When I gained an insight into the workings of the soul (like you would were you a kabbalist, or into the Eastern religions, or have some affinity for the mystic), it dawned on me, that my soul may just be a part of a number of souls that belong to a super soul that's existing in different bodies at the same time, in parallel universes or existences, that I sometimes may share experiences with, via dreams and/or other out-of-body experiences. It could also mirror experiences of past existences that my soul may have endured in bodies in the years gone by. I know that many who read this may consider it gibberish, and I very much understand why they would, because it wasn't long ago before I gained just a peek into possibilities of this kind. Sometimes, I get a headache pondering as to what all these means, especially when I consider them in relation to what my purpose in life really is.


The fact that I had thought all of the things I've written here up, didn't stop me from getting a second opinion from Isaiah, a Christian and aspiring pastor. He told me that if at my age, and position in life, I was still having dreams about being in school, then it must mean that my life is facing some retardation, as I should have been seeing dreams related to my present station in life. That really set me thinking. Why did I have to go through all the rigour of looking into depths with a tiny light source, when the interpretation of my dreams could be just this simple and straightforward, but I reasoned that he may be of the persuasion where progress in life, is associated with the acquisition of material goods and affluence, hence it is no surprise that he posits that I might be living through an arrested development, having laid my dreams about my school days alongside my realities to come to such a conclusion.

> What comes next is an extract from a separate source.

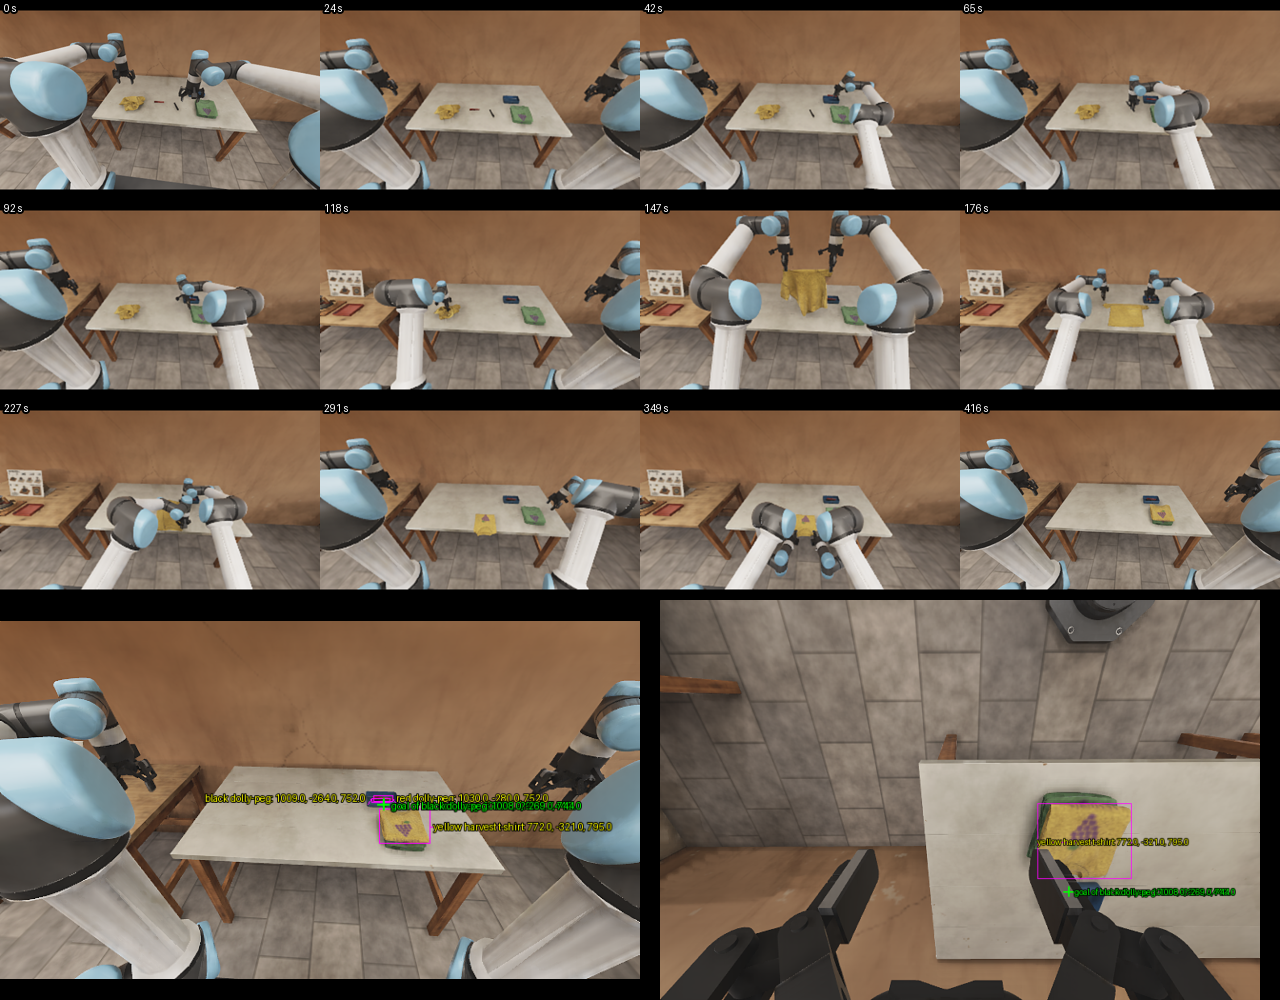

Such a mindset takes no cognisance of, neither does it recognise the fact that knowledge of the esoteric engenders gifts that may not be quantified in terms of physical gains, but rather grants "a peace that passeth all understanding", some level of contentment, and the loss of fear for the morrow, amongst the likes. It affords one an insight into why we are here in the first place, and what should be paramount on our list(s) of pursuits. There was this morning I was on my way to work, and the driver of the bus I was in was in a road rage situation with a car on a bridge over a lagoon, and the woman beside me, like a few of the other passengers were all besides themselves shouting, in a mixture of prayer, curses, and pleading to both parties to call off their madness. When all was calm moments later she wondered aloud as to how I remained calm even though I was by the window, and must surely sustain major injuries had an accident occurred. I told her that shouting would've changed nothing, that outcomes are predetermined, ours is just to play into it, i.e. what needs to happen, has already happened. I could sense she didn't understand a word of what I said to her.


When I wrote DÉJÀ VU https://madukovich./2015/04/24/deja-vu/ a while ago, it was to see if any other person found inadequate the definition given to it, by most dictionaries and thesauri, like I had. From my experience, twas and remains still, predictive in nature. There were occasions where I lost the shock factor to events that should've knocked the hell outta me, just because it would appear like I'd seen the event before, many times I could even tell what would follow afterwards, and of course do my part in the evolving and ensuing scenario to the latter, to the end as was predicted. You get the feeling that we are tugging at only a minuscule of the vast array of our mind's reach, leaving one to feel like one hasn't fully lived if that aspect of life that is largely hidden from the majority of us, isn't explored.